I need the loop to keep going until it satisfies the while loop, but then I also need to add that this can only get repeated x times.
I think you would have to make a for loop to do x times, is it possible to put a while loop in this?
Basically how can I make a loop either reach the goal or stop after x loops??

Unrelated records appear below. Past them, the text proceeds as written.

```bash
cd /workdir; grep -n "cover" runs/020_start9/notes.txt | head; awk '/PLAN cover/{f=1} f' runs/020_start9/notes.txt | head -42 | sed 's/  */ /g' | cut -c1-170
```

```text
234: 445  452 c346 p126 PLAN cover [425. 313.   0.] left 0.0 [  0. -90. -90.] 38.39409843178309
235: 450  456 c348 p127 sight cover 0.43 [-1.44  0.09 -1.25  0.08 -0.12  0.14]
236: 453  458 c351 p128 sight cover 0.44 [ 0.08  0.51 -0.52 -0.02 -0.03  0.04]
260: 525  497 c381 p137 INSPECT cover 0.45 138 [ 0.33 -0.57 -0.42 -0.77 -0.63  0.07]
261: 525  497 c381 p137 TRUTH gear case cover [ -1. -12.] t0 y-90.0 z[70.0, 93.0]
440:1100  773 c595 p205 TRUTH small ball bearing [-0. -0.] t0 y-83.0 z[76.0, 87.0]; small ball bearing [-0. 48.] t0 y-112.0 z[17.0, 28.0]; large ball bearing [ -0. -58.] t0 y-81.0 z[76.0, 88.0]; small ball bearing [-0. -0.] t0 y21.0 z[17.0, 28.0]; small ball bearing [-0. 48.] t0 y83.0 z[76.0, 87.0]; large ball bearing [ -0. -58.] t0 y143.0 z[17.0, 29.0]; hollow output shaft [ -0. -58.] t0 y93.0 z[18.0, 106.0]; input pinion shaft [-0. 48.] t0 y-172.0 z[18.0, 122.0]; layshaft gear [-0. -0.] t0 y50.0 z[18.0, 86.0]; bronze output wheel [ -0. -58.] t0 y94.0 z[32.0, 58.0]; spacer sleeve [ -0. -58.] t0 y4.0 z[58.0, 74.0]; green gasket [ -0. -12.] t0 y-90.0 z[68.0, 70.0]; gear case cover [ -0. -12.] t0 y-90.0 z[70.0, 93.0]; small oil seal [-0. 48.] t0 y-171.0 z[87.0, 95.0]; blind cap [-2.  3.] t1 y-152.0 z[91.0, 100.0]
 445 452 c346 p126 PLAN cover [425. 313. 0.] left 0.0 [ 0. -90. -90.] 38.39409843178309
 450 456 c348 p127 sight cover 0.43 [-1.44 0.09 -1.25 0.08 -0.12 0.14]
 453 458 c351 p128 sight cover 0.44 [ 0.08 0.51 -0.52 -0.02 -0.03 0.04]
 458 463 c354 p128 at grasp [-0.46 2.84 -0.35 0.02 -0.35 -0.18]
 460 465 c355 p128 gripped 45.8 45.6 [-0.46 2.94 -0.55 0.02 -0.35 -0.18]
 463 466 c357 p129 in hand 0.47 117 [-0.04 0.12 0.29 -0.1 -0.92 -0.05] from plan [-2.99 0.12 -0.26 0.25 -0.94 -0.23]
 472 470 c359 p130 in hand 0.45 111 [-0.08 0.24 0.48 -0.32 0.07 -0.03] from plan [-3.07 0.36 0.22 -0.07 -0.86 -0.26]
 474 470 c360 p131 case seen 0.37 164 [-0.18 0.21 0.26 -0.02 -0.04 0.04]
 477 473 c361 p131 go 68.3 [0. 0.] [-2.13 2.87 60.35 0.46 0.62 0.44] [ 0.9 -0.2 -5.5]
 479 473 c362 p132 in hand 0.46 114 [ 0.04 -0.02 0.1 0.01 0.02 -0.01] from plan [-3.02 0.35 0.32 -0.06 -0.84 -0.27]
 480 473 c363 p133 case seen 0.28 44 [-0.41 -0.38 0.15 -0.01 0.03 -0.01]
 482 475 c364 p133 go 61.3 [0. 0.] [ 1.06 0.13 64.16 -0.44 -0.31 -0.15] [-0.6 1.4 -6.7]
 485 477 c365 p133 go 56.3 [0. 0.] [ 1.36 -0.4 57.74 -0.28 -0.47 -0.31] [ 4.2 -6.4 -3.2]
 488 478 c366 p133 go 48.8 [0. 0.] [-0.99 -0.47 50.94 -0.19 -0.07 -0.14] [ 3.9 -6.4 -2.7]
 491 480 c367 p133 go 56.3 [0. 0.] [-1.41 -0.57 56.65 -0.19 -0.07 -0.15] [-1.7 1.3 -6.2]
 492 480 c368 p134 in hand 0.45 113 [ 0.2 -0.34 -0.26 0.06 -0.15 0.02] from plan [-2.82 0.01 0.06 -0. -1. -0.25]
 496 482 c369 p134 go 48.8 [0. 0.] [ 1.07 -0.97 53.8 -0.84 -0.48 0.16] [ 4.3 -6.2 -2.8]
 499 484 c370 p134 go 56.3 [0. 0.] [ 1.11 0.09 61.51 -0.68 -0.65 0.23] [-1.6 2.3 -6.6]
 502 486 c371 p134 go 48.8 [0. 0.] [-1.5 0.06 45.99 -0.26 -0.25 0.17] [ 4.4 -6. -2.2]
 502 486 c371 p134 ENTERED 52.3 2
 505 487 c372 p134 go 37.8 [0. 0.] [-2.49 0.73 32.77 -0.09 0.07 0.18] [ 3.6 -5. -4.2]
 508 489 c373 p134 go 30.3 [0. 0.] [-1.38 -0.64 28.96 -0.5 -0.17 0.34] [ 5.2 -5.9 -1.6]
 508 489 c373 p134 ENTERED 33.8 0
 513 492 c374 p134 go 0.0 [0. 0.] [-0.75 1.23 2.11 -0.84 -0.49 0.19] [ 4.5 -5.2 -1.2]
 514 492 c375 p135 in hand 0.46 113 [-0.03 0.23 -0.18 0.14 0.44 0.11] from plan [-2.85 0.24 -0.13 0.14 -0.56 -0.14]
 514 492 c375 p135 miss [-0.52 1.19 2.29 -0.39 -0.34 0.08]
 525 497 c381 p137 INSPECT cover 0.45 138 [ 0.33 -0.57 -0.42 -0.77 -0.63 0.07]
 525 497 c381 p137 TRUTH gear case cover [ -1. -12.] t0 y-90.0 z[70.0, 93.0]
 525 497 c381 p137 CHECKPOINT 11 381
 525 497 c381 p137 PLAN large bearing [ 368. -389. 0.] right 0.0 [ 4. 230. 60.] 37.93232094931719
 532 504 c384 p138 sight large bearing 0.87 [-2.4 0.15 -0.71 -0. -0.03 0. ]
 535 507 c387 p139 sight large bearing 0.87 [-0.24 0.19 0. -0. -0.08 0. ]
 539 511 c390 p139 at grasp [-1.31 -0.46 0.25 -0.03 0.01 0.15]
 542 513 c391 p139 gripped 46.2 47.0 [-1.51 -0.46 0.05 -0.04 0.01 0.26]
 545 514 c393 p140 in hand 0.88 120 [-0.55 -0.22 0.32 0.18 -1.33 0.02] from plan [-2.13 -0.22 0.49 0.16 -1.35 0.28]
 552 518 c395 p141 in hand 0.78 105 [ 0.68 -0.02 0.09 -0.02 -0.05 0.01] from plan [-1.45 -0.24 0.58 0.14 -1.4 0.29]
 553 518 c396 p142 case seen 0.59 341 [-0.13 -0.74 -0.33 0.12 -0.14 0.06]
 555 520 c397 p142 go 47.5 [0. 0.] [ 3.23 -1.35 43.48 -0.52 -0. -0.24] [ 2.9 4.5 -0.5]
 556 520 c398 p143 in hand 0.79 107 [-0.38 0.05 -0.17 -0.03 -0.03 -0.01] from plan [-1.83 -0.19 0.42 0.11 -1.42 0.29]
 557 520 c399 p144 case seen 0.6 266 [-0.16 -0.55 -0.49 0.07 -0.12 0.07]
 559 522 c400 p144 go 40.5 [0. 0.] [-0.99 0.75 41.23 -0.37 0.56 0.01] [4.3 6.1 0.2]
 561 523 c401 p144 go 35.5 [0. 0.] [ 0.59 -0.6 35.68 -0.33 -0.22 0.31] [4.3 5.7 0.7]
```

The expression in while needs to be TRUE for the loop to continue. You can use | or & to add extra conditions. This loop runs 99 times or until sum of random variables is less than 100.
counter <- 0
result <- 0
while(counter < 100 | sum(result) < 100) {
result <- sum(result, rnorm(1, mean = 5, sd = 1))
counter <- sum(counter, 1)
}
> result
[1] 101.5264
> counter
[1] 21
Just pass the current iterator value as an argument to your function. That way you can break the recursion if that reaches a particular value.
But why do you have a while loop if you use recursion, for example:
add_one_recursive = function(number) {
number = number + 1
cat("New number = ", number, "\n")
if(number > 10) {
return(number)
} else {
return(add_one_recursive(number))
}
}
final_number = add_one_recursive(0)
New number = 1
New number = 2
New number = 3
New number = 4
New number = 5
New number = 6
New number = 7
New number = 8
New number = 9
New number = 10
New number = 11
Does not require an explicit loop at all.